Part 2) Back Attack*
30sec Isometric Bent Over Row Hold
30sec Max Reps Bent Over Row
30sec Rest
*Band or DB choice (see notes)


2x (Faster Pace/Moving on Round 2)
30sec Side Shuffle
30sec Forearm Plank
30sec High Knees
30sec Side Plank Left
30sec Up-Downs
30sec Side Plank Right
30sec Rest

Part 1)
Strong and steady pacing throughout on this one. The rest in between each section should give you time to “reload” your energy and try to hold a faster pace as you go along, especially because the sets of reps are smaller.

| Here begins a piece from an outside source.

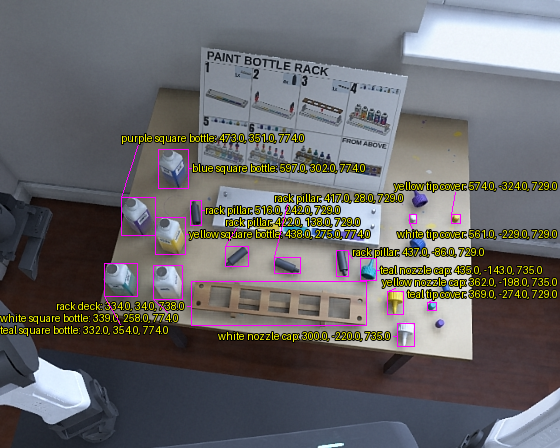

For the snatches, jump big while flicking the wrist overhead to punch the dumbbell up towards the ceiling. Three different ways to alternate the dumbbell (at the shoulder, below eye-level in mid-air, and at the ground). Do what works best for you, practice before you start!

Part 2)
These virtual workouts are a good reason to add in some fun/unique accessory work into our workouts. See the videos below… You’re going to hold a dumbbell (or stand on your band and pull in similar direction), and squeeze your entire back as hard as you can for 30 seconds. Right at that 30sec, you’ll hammer out 30 seconds worth of the full range of motion movement. A ton of reps, your back and arms should feel like a machine gun. Have fun!